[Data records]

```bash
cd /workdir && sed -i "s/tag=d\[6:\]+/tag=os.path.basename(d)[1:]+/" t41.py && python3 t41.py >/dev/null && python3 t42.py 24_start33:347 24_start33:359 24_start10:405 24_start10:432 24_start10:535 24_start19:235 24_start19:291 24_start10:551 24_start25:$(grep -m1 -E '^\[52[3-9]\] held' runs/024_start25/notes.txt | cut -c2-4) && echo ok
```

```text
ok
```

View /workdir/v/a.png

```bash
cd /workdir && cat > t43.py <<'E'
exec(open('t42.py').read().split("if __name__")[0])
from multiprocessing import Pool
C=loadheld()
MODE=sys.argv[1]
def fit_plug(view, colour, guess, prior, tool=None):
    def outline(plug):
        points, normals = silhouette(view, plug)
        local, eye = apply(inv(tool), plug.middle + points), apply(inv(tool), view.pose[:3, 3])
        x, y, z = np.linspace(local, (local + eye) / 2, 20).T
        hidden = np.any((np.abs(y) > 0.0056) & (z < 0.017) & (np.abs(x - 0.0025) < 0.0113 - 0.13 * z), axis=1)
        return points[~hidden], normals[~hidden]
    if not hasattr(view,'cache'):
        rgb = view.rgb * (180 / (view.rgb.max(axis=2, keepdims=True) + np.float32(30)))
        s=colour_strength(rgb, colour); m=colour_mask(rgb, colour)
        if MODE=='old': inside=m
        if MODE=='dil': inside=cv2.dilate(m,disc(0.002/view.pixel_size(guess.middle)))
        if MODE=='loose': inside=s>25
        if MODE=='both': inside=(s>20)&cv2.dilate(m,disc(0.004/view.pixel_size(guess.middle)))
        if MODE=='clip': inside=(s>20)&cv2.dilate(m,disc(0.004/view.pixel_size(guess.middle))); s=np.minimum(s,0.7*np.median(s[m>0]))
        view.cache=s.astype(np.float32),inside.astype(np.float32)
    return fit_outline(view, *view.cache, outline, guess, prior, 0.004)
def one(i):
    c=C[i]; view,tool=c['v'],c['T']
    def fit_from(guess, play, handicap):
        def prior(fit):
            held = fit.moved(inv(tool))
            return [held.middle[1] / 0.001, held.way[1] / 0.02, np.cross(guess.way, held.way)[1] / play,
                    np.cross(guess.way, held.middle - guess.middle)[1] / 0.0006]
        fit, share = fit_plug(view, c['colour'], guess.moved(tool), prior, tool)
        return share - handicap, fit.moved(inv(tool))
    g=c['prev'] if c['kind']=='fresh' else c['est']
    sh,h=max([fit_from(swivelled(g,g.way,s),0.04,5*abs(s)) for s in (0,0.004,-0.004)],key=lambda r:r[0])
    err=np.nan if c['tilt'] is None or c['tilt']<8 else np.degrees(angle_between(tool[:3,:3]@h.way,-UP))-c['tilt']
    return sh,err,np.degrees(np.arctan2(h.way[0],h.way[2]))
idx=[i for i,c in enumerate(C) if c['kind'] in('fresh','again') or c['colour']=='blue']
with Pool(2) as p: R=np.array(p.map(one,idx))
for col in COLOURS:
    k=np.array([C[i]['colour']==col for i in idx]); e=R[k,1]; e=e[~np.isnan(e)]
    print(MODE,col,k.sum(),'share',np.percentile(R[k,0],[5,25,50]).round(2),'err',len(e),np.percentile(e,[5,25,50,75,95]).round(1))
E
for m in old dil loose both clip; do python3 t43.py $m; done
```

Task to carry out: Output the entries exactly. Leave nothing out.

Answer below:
```bash
cd /workdir && sed -i "s/tag=d\[6:\]+/tag=os.path.basename(d)[1:]+/" t41.py && python3 t41.py >/dev/null && python3 t42.py 24_start33:347 24_start33:359 24_start10:405 24_start10:432 24_start10:535 24_start19:235 24_start19:291 24_start10:551 24_start25:$(grep -m1 -E '^\[52[3-9]\] held' runs/024_start25/notes.txt | cut -c2-4) && echo ok
```

```text
ok
```

View /workdir/v/a.png

```bash
cd /workdir && cat > t43.py <<'E'
exec(open('t42.py').read().split("if __name__")[0])
from multiprocessing import Pool
C=loadheld()
MODE=sys.argv[1]
def fit_plug(view, colour, guess, prior, tool=None):
    def outline(plug):
        points, normals = silhouette(view, plug)
        local, eye = apply(inv(tool), plug.middle + points), apply(inv(tool), view.pose[:3, 3])
        x, y, z = np.linspace(local, (local + eye) / 2, 20).T
        hidden = np.any((np.abs(y) > 0.0056) & (z < 0.017) & (np.abs(x - 0.0025) < 0.0113 - 0.13 * z), axis=1)
        return points[~hidden], normals[~hidden]
    if not hasattr(view,'cache'):
        rgb = view.rgb * (180 / (view.rgb.max(axis=2, keepdims=True) + np.float32(30)))
        s=colour_strength(rgb, colour); m=colour_mask(rgb, colour)
        if MODE=='old': inside=m
        if MODE=='dil': inside=cv2.dilate(m,disc(0.002/view.pixel_size(guess.middle)))
        if MODE=='loose': inside=s>25
        if MODE=='both': inside=(s>20)&cv2.dilate(m,disc(0.004/view.pixel_size(guess.middle)))
        if MODE=='clip': inside=(s>20)&cv2.dilate(m,disc(0.004/view.pixel_size(guess.middle))); s=np.minimum(s,0.7*np.median(s[m>0]))
        view.cache=s.astype(np.float32),inside.astype(np.float32)
    return fit_outline(view, *view.cache, outline, guess, prior, 0.004)
def one(i):
    c=C[i]; view,tool=c['v'],c['T']
    def fit_from(guess, play, handicap):
        def prior(fit):
            held = fit.moved(inv(tool))
            return [held.middle[1] / 0.001, held.way[1] / 0.02, np.cross(guess.way, held.way)[1] / play,
                    np.cross(guess.way, held.middle - guess.middle)[1] / 0.0006]
        fit, share = fit_plug(view, c['colour'], guess.moved(tool), prior, tool)
        return share - handicap, fit.moved(inv(tool))
    g=c['prev'] if c['kind']=='fresh' else c['est']
    sh,h=max([fit_from(swivelled(g,g.way,s),0.04,5*abs(s)) for s in (0,0.004,-0.004)],key=lambda r:r[0])
    err=np.nan if c['tilt'] is None or c['tilt']<8 else np.degrees(angle_between(tool[:3,:3]@h.way,-UP))-c['tilt']
    return sh,err,np.degrees(np.arctan2(h.way[0],h.way[2]))
idx=[i for i,c in enumerate(C) if c['kind'] in('fresh','again') or c['colour']=='blue']
with Pool(2) as p: R=np.array(p.map(one,idx))
for col in COLOURS:
    k=np.array([C[i]['colour']==col for i in idx]); e=R[k,1]; e=e[~np.isnan(e)]
    print(MODE,col,k.sum(),'share',np.percentile(R[k,0],[5,25,50]).round(2),'err',len(e),np.percentile(e,[5,25,50,75,95]).round(1))
E
for m in old dil loose both clip; do python3 t43.py $m; done
```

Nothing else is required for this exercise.